Где раздают чудо?

Худенький победный салют выглядывал из-за башни Кремля. «Надо было до Васильевского спуска дойти, оттуда всё видно», — сетует Настя. С другой стороны тоже видно кусок лопающихся шариков, они горят ярче. Она кивает: «А это с Лужников, мы сначала туда собирались. Там всегда салют что надо»
Москва на майские опустела. Мы ехали туда, а все — оттуда. Проплыли по улицам, ни музыки, ни флажков, ни торжественных майских растяжек. Пасмурно. Чувствуется, что время тревожное.
— Все боялись этого дня, мало ли что случится, — тревожно говорит Женя, пока мы с ней пьём чай в уютном кафе.
— А что может случиться здесь? — недоумеваю я.
— Не знаю. Но страшновато.
Нет больше ни толпы, ни времени. Идёшь себе между прохожих в широких улицах, пялишься по сторонам. На ВДНХ поют Цоя. «Группа крови на рукаве, мой порядковый номер на рукаве…». Девушка в косухе и джинсовой юбке крутит бёдрами на высоченных каблуках возле музыкантов и поднимает руку со свистом после каждой песни. Поодаль молодёжь тоже пританцовывает. Хорошо. Остановка.
На Арбате тоже поют. Animal Jazz и Пятницу. Это время — наше, и то, и это. Те же песни играют, знакомые голоса. Деньги в шляпу.
Как у Ивана Ахметьева:
«больше всего увидишь
если замрешь на одном месте
на зиму
лето
ночь
день
как старый чемодан на балконе".
Так и понимаешь, что ты на своём месте, там, где всё — твоё. Каждый звук и каждая буква создана из тебя, или ты из них состоишь от пяток до макушки. И никакой дождь не изменит этого.
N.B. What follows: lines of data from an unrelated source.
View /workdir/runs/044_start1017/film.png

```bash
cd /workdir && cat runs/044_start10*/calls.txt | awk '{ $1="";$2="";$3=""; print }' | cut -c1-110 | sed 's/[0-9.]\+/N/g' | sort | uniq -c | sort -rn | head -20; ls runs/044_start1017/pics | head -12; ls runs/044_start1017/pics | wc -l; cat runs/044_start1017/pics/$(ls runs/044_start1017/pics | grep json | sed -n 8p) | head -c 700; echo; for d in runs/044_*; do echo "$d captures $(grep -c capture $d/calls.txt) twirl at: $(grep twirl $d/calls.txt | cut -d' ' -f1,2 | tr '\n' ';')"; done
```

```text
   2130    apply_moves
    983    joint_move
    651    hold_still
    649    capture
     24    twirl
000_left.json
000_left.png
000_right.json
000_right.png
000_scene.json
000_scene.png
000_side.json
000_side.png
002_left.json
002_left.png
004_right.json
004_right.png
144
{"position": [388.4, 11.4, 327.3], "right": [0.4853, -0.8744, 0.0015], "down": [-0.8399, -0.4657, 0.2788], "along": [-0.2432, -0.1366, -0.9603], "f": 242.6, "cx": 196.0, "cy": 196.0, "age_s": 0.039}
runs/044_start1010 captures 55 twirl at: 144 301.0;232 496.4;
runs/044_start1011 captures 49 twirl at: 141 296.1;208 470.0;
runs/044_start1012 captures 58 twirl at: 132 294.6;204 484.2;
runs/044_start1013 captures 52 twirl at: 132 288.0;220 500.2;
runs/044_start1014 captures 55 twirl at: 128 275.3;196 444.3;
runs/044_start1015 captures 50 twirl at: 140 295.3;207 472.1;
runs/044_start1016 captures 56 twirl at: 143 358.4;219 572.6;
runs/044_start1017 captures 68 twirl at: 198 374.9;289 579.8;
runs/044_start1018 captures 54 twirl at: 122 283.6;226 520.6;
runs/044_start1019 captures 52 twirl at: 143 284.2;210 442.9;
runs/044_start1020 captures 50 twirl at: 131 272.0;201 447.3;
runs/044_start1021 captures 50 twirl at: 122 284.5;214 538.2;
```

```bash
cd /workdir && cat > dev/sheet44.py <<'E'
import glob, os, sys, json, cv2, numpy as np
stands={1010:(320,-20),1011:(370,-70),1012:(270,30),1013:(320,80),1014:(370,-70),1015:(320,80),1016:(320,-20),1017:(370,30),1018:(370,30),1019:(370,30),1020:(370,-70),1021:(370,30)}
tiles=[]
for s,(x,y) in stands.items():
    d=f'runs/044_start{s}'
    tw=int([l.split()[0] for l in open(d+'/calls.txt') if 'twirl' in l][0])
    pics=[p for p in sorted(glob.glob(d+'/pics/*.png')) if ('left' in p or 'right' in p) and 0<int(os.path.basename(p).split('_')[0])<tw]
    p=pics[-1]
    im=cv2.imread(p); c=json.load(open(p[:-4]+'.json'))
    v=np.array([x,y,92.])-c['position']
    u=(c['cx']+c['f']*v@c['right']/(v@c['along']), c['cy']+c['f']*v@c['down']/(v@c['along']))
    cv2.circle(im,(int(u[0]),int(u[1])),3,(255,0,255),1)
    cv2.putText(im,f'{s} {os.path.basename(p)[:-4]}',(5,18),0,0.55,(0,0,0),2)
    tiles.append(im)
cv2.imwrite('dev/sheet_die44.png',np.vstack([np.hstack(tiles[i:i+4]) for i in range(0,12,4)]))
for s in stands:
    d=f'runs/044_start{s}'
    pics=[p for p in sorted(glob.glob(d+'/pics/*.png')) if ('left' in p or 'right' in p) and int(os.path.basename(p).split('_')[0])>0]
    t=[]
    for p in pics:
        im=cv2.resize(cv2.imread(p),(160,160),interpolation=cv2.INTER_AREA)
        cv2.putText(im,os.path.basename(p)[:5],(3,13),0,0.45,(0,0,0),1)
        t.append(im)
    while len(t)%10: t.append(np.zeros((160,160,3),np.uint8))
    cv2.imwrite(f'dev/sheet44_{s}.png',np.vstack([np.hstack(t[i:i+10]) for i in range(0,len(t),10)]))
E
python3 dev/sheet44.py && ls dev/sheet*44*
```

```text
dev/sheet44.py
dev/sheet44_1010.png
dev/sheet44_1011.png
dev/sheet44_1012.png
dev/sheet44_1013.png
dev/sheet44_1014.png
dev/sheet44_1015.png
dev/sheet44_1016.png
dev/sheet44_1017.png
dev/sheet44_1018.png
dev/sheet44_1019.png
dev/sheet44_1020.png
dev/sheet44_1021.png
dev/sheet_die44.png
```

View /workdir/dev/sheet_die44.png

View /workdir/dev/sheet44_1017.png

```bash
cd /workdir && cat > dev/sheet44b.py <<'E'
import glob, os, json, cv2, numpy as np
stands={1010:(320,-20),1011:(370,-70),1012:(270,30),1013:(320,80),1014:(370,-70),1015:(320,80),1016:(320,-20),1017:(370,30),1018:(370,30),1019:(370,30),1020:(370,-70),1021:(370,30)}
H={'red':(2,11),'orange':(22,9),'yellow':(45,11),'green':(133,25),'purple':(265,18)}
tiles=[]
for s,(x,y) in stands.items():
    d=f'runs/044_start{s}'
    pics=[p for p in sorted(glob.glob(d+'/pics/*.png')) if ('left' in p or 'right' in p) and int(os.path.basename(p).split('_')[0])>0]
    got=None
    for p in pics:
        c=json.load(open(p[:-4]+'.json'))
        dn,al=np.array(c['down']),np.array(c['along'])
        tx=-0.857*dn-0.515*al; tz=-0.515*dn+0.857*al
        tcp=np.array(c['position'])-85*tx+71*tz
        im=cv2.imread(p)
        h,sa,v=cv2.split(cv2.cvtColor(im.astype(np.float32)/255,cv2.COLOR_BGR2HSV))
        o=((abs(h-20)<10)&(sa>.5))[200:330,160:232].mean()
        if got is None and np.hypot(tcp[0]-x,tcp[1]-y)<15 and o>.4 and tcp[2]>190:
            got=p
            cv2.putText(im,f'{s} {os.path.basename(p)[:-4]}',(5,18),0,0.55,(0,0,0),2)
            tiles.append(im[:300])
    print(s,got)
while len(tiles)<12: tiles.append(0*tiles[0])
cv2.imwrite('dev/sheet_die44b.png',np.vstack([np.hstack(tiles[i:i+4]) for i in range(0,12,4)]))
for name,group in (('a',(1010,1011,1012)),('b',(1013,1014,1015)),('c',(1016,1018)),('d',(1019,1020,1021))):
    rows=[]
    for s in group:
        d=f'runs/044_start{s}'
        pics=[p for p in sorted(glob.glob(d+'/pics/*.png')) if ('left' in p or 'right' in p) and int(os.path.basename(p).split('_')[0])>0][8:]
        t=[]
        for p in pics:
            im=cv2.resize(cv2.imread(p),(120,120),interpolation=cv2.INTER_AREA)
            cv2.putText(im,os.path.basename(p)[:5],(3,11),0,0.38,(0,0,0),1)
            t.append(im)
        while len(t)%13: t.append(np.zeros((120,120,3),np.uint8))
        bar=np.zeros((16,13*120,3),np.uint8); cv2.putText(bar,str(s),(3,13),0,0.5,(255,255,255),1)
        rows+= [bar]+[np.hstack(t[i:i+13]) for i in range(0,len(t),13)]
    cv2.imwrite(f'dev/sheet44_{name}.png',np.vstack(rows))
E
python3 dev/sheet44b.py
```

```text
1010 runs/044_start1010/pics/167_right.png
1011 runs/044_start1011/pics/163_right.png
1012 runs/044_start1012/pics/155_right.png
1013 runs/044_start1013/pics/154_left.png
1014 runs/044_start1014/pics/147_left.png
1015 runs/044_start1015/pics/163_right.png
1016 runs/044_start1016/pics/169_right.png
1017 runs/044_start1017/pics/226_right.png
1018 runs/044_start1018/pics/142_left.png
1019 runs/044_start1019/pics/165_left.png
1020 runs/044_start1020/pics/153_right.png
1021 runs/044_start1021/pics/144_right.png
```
Так и в Сарове стояла у местной кофейни 2 мая, играли «Побочные эффекты», саксофон, джаз, поп, рок, всё твоё, ничего не меняется. И музыка вроде другая, и тексты эти не слышал раньше, но нет, ты был здесь, в этой толпе, которая везде тебя примет, обоймёт, как музыка, без которой нет жизни.
 
— Откуда взялись все эти люди? Почему их так много? — оглядывал Ванька площадь за Домом Культуры. Байкеры, школьники, младенцы. Прохожие останавливались потанцевать. Дайте стать вашей частью и вашей жизнью.
 
Вот и на Красной площади теперь людно, но не тесно. Воздух сырой и ветер разносит важность момента. Горечь почти неслучившегося салюта. Слабое его шуршание вдали. Мы, будто отверженные, столпились тут в отчаянной надежде на чудо, но ошиблись адресом. Чудо раздают в другом месте. Там. Тут. Но не здесь.
 
Но мы смиренно довольствуемся тем, что есть. Пока кучка мужиков, забравшихся на высокий бордюр не заскандировала хором: «Рос-си-я, Рос-си-я». И тогда подхватили другие эту Россию и понесли её вокруг нас, закружили на все лады: женские, детские и мужские хриплые с алкогольным душком. И так долго голосила эта Россия, что исчез дождь, и граница между ней и башней Кремля, за которой постукивал салют. Всё стало большим и кремлёвски-красным, а потом запело:
 
«Катюша от счастья слёзы льёт,/ как гусли, душа её поёт»…
 
Кажется, у всего должна быть своя песня, свой особенный звук. Звук, который делает всё настоящим. И чем дольше ты слышишь его, тем особенней он звучит, тем сильнее ты проникаешь в него, живёшь в нём, дышишь. И сам звучишь.